Je ne critiquerai pas le juge Malick LAMOTTE : c’est un bon magistrat, j’ai eu l’occasion de le voir dans ses œuvres. C’est un bon juriste, qui maitrise bien ses audiences, sait se faire respecter, et est empreint d’une certaine justice et d’une certaine éthique, qui est tout à son honneur. Il est tenu par sa saisine, il le sait, et son jugement rendu est tout à fait conforme au droit, puisqu’il a condamné sur les faits dont il avait été saisi. Il n’a pas retenu les nullités soulevées et qui, maintenant sont pointées du doigt par la CEDEAO. C’est son pouvoir discrétionnaire, et si on peut le regretter, on n’a pas à juger.

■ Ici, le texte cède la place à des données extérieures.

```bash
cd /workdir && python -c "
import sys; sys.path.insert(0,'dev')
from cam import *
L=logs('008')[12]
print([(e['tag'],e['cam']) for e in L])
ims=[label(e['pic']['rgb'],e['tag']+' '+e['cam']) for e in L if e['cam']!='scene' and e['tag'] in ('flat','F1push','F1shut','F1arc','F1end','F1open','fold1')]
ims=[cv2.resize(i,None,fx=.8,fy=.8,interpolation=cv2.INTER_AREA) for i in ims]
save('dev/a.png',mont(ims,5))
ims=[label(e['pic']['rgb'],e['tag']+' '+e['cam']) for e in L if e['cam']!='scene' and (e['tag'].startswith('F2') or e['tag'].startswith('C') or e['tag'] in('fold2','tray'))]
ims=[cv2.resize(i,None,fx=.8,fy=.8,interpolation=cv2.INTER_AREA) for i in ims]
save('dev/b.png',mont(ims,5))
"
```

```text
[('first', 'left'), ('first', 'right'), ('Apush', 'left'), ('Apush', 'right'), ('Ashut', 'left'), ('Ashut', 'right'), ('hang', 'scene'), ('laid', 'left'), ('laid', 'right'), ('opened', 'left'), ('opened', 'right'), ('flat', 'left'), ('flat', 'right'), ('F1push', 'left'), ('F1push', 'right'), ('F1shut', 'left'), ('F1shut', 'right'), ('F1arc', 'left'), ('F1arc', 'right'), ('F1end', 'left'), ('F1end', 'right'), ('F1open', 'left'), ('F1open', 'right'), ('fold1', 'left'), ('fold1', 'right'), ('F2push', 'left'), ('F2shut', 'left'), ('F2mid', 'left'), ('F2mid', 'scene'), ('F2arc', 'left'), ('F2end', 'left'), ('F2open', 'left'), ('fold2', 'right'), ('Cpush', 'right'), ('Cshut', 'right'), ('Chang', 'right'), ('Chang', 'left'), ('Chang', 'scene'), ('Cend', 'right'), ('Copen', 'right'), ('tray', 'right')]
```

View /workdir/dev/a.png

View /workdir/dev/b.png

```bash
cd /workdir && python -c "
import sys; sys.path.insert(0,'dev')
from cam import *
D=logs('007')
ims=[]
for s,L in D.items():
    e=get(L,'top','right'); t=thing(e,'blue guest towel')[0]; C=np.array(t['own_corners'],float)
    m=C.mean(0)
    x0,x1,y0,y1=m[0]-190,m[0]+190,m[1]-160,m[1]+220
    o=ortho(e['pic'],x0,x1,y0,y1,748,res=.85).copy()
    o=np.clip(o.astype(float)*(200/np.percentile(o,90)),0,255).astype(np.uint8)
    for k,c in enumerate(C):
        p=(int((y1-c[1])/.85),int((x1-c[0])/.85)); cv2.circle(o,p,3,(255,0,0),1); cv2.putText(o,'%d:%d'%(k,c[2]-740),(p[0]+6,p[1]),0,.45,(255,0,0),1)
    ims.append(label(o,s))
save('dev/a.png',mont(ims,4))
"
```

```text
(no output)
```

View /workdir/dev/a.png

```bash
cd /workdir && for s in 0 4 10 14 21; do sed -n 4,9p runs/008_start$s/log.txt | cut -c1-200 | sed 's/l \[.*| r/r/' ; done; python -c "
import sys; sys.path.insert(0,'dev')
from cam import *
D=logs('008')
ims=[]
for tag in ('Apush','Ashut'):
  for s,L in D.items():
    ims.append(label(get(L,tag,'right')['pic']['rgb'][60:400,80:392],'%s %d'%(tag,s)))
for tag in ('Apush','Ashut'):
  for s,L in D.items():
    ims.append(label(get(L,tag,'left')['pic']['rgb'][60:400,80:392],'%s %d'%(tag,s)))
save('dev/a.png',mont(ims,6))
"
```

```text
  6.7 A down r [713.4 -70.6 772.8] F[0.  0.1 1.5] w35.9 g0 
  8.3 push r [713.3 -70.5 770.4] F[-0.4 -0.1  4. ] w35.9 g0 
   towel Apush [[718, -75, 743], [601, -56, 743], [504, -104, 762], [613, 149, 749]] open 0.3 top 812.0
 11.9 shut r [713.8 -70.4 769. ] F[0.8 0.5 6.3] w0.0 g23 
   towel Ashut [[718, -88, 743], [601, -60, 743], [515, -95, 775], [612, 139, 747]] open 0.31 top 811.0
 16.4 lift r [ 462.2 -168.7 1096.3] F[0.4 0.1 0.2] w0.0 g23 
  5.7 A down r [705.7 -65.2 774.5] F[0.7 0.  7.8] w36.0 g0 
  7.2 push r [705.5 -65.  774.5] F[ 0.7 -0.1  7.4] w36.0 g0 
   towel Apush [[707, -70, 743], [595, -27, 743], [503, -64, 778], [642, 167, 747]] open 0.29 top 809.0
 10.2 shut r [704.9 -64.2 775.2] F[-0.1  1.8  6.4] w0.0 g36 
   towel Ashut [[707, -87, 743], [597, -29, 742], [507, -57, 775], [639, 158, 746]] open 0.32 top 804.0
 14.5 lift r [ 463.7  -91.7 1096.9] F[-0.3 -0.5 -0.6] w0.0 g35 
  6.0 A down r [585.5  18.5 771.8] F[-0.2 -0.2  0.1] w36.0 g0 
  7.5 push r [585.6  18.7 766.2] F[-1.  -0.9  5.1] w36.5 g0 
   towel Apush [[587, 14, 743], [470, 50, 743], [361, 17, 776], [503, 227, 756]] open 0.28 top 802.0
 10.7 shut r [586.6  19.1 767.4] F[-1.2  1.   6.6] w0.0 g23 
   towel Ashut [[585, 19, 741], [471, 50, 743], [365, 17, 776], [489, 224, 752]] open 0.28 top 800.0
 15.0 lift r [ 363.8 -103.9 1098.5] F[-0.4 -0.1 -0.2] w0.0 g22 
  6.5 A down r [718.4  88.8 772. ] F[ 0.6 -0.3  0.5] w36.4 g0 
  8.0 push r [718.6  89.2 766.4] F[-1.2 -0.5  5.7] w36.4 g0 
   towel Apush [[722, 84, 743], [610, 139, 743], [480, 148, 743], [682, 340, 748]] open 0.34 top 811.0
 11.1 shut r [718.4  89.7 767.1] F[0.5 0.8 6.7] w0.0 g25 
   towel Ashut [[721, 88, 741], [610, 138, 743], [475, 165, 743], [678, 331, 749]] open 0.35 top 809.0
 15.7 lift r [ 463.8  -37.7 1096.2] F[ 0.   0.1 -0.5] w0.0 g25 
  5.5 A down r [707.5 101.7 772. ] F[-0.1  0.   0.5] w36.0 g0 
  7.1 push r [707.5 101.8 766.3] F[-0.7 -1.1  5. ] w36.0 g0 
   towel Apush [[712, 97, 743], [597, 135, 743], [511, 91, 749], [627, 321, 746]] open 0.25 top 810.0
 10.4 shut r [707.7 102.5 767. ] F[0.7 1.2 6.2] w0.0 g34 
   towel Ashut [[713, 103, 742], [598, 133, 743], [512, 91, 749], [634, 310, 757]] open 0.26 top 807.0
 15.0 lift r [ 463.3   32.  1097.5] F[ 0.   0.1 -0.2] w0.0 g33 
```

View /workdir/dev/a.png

Si les magistrats de la cour d’appel ont le courage de ne pas céder aux pressions, et de faire valoir le droit avant tout autre considération, alors, oui, on pourra dire qu’il y a une vraie justice au Sénégal, et que les Sénégalais pourront être fiers de leur justice et de leurs magistrats.
Dans le cas contraire, la démonstration aura été faite que, comme tout le monde le pense aujourd’hui (même les apéristes les plus chevronnés), qu’il s’agissait bien d’un procès politique, voulu et orchestré par un seul homme, dont le seul but et d’instaurer une dictature pour ses besoins personnels et ceux de sa famille et de son clan.
Alors oui, dans ce cas, le pire est à craindre pour l’avenir du Sénégal, lequel avenir ne se résume pas en un petit train électrique et un aéroport…
Wait and see…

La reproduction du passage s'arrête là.